Objectives: To identify the magnitude of confounding bias caused by factors not measured in claims data studies of sedative-hypnotic use and fractures.
Design: Cross-sectional survey data.
Setting: Medicare Current Beneficiary Survey (MCBS).
Participants: Eight thousand seven hundred eighty-five survey participants aged 65 and older.
Measurements: To determine the association between sedative-hypnotic use and potential confounding factors, five factors not measured in Medicare claims data but measured in the MCBS were assessed: body-mass index, smoking, activity of daily living (ADL) score, cognitive impairment, and Rosow-Breslau physical impairment scale. The association between benzodiazepine or zolpidem use and these five factors was estimated. Combined with literature estimates of the associations between confounders and fractures, it was possible to compute the extent of residual confounding bias caused by a failure to adjust for them.
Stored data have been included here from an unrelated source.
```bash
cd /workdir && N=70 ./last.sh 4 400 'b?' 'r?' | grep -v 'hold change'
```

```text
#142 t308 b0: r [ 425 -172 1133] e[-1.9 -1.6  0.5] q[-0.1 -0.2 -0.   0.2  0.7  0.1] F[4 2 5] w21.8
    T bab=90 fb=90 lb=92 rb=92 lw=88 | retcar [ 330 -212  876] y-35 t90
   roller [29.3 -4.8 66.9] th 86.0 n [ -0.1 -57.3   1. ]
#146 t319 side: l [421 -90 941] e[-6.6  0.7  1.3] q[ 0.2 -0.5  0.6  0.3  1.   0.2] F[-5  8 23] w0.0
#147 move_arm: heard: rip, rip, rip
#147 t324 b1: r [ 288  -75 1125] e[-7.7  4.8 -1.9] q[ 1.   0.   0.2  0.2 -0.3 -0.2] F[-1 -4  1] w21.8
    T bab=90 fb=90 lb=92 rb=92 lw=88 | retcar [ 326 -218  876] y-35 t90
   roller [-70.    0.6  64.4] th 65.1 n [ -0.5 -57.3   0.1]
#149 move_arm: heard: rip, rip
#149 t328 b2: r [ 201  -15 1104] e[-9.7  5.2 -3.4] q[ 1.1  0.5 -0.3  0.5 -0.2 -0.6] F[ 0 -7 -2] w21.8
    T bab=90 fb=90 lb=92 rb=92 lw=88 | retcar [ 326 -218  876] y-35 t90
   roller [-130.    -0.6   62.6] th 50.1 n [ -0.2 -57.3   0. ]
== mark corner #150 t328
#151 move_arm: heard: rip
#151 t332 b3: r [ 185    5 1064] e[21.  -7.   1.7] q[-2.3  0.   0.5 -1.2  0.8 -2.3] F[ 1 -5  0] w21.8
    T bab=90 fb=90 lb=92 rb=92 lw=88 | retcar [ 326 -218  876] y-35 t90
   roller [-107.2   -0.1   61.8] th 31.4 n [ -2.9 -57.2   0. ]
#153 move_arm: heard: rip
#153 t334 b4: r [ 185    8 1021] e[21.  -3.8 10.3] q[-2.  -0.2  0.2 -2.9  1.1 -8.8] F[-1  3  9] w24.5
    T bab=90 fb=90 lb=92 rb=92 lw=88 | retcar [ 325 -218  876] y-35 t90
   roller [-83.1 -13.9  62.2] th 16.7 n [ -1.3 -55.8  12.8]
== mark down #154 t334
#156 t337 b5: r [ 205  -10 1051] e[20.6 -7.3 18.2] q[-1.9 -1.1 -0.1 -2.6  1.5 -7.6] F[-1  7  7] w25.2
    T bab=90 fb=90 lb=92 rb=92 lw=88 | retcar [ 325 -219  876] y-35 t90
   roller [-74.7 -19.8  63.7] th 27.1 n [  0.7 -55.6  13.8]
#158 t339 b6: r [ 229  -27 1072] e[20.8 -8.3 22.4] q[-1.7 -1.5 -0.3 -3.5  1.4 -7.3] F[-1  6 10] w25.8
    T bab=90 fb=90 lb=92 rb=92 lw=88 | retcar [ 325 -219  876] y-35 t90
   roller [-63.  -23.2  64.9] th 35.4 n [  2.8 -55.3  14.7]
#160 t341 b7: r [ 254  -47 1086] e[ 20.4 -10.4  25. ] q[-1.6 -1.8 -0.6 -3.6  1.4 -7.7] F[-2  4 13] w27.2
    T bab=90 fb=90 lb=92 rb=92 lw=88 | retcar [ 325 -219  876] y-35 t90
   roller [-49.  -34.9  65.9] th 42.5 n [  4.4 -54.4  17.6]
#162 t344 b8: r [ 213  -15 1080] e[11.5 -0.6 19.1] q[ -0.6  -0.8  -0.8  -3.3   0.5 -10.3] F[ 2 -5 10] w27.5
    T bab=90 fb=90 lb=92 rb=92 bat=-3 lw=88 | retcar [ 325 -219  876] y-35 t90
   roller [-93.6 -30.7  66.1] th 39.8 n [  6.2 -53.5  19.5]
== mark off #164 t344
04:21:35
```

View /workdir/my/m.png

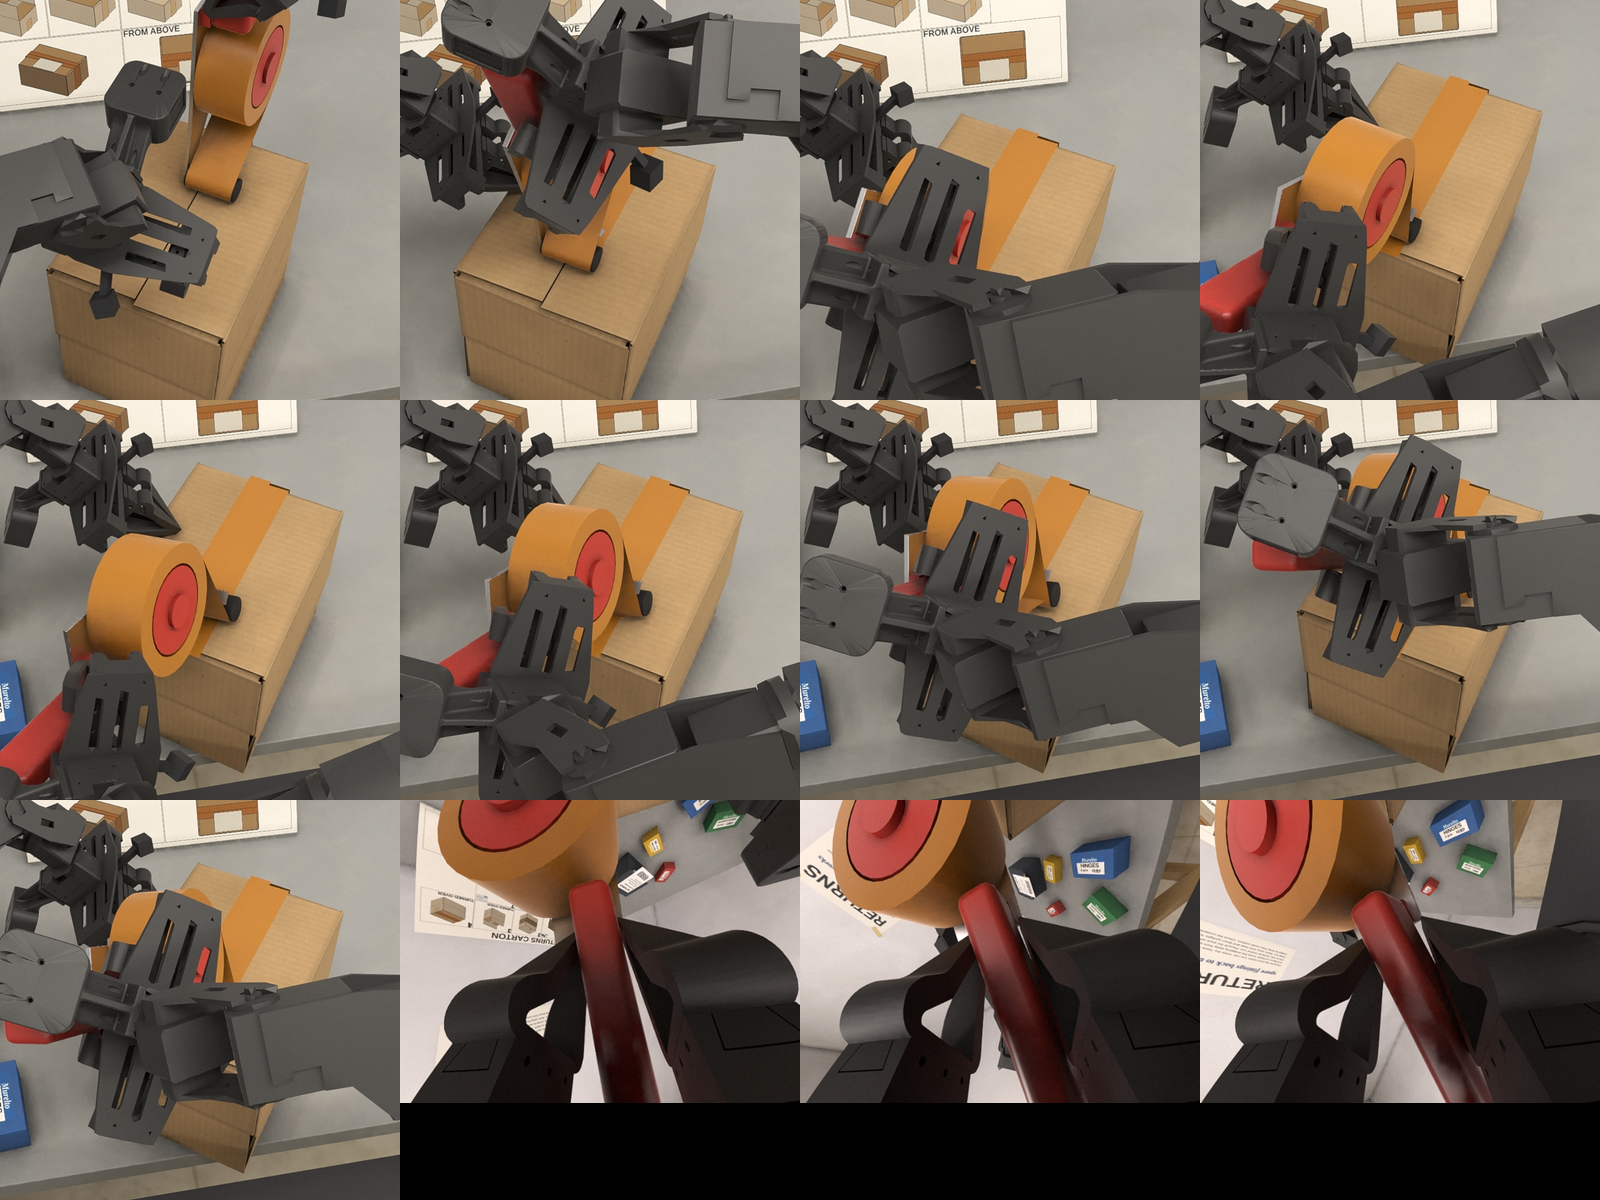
Results: Comparing zolpidem users with nonusers, there was considerable overestimation of an association with hip fractures if ADL scores (21.5% bias) or Rosow-Breslau impairment scales (10.6%) were unobserved in claims data. All five unmeasured confounders together resulted in net confounding of 9.8% (range 0–39%). Comparing benzodiazepine users with nonusers, effect estimates were moderately biased (6.1%). After correction for this bias, the association observed in claims data (relative risk (RR)=1.38; 95% confidence interval (CI)=1.14–1.66) was comparable with that found in a recent study using clinical data (RR=1.20, 95% CI=0.72–2.00). In contrast to the clinical study, the claims data study achieved formal statistical significance because of its much larger size (288 vs 1,222 hip fractures).
Conclusion: Claims data studies tend to overestimate the relationship between benzodiazepine use and hip fractures. After correcting for such bias, a statistically significant association persists. Concluding that there is no relationship at all based on small clinical studies that did not reach statistical significance may be misleading.